Here in the US, there is, in fact, a small but growing stream of teachers who've elected to leave not only the teaching profession but any 'profession'. Many of them are retraining as plumbers, electricians, refrigerator/air conditioning repairmen. Your work can't be outsourced, you're your own boss, the only meetings you have are with your customers and suppliers-boring and sometimes with arguments, but at least you can see a definite relationship to your work; your work is judged on quality and how much you do instead of how many years you've been doing it-and no kids with 'behavioral problems' or 'issues'. Just go in and do your job.

Pat said...

I would have thoought that teaching has improved- somewhat- as everything else has improved which is of course a positive developement. Certainly teaching to the test has improved (though of what value that is I can't say). Certainly politicians, officials and heads have every incentive to game the system- and I'm sure they've all done that (no use to man nor beast). The other factor, which is not mentioned above is that todays children have, in the main, better educated parents than their parents had- so a lot more education happens at home.
Of course one fallacy in reading the improved pass rates is to assume that a degree educated person today can expect the same remuneration (for the same degree and relative to the general population as ,say fifty years ago. Not so- fifty years ago a degree marked you as one of the brightest five percent in the country, today it marks you merely in the top half- which doesn't confer the same advantage.

Chalcedon said...

A tale.
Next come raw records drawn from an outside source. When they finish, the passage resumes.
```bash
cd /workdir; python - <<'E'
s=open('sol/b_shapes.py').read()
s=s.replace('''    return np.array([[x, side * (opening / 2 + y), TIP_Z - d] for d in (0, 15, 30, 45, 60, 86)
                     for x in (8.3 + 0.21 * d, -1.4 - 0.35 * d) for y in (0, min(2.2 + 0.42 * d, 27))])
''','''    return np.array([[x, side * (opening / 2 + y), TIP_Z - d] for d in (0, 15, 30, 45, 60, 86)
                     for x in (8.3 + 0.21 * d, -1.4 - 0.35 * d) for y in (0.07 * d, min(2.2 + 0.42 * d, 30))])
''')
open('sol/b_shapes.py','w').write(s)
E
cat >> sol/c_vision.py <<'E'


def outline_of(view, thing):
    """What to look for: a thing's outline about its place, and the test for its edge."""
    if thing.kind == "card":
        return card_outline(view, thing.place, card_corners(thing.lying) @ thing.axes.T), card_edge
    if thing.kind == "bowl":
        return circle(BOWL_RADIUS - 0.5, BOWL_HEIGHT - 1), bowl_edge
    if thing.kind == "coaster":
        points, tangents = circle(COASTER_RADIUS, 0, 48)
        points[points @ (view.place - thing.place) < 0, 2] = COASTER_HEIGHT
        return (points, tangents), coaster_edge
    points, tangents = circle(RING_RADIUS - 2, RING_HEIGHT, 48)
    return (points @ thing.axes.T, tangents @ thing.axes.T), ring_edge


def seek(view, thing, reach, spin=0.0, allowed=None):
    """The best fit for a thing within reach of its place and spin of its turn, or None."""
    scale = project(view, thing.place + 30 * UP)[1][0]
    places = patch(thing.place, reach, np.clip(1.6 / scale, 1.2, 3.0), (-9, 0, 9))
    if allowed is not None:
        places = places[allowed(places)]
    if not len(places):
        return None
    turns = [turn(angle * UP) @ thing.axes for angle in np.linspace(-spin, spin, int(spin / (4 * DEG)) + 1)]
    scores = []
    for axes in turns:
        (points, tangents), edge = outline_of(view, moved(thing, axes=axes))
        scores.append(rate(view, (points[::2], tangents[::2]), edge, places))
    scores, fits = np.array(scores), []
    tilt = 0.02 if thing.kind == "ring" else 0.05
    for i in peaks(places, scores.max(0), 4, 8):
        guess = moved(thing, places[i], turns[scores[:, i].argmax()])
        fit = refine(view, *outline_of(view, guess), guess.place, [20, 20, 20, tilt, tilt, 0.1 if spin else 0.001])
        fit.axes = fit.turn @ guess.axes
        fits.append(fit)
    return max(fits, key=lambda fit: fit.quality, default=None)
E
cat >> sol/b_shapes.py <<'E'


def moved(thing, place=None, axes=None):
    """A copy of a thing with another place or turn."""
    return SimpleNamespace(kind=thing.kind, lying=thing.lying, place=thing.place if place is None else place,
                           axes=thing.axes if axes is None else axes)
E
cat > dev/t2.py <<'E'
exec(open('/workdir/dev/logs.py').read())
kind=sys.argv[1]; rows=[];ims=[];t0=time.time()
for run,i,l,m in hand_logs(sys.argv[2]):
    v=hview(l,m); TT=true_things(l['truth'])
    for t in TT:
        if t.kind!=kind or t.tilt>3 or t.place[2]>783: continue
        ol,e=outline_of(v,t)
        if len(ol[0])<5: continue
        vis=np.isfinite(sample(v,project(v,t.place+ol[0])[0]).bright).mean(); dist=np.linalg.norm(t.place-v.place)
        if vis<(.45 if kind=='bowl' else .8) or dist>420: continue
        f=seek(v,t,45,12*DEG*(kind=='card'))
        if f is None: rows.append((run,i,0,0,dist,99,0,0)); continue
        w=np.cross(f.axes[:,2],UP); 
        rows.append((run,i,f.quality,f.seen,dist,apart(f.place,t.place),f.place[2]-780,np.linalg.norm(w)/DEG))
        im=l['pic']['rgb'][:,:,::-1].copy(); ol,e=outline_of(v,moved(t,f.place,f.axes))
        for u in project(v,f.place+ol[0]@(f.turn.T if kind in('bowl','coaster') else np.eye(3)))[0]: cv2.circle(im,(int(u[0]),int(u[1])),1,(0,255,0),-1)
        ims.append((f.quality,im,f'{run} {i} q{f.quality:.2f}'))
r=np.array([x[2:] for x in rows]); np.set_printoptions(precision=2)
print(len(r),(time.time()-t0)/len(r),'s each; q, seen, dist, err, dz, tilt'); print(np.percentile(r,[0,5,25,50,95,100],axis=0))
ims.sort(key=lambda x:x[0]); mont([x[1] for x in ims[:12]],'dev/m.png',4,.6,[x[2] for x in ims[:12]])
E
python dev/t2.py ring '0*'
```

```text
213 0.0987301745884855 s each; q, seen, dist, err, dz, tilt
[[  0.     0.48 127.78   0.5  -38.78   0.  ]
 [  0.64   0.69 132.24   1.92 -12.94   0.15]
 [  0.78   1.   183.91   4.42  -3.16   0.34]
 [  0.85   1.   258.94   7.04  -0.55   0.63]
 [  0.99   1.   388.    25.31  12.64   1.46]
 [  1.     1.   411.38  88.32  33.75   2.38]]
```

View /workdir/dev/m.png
A group of pupils aged around 16, about 40 % got A grades in Maths GCSE. So they were given a 1976 O level maths paper.

Now around 15% got A grades, about the same as in 1976. Todays youngsters are just as intelligent as they were over 30 years ago. It's just that the examinations have got easier and the marking regime has changed. If it was done proportionately for each year then you would always get the top 10% with A grade and so on, clearly delineating the brightest from the rest. About time public exam boards were once again the province of the universities and not private companies.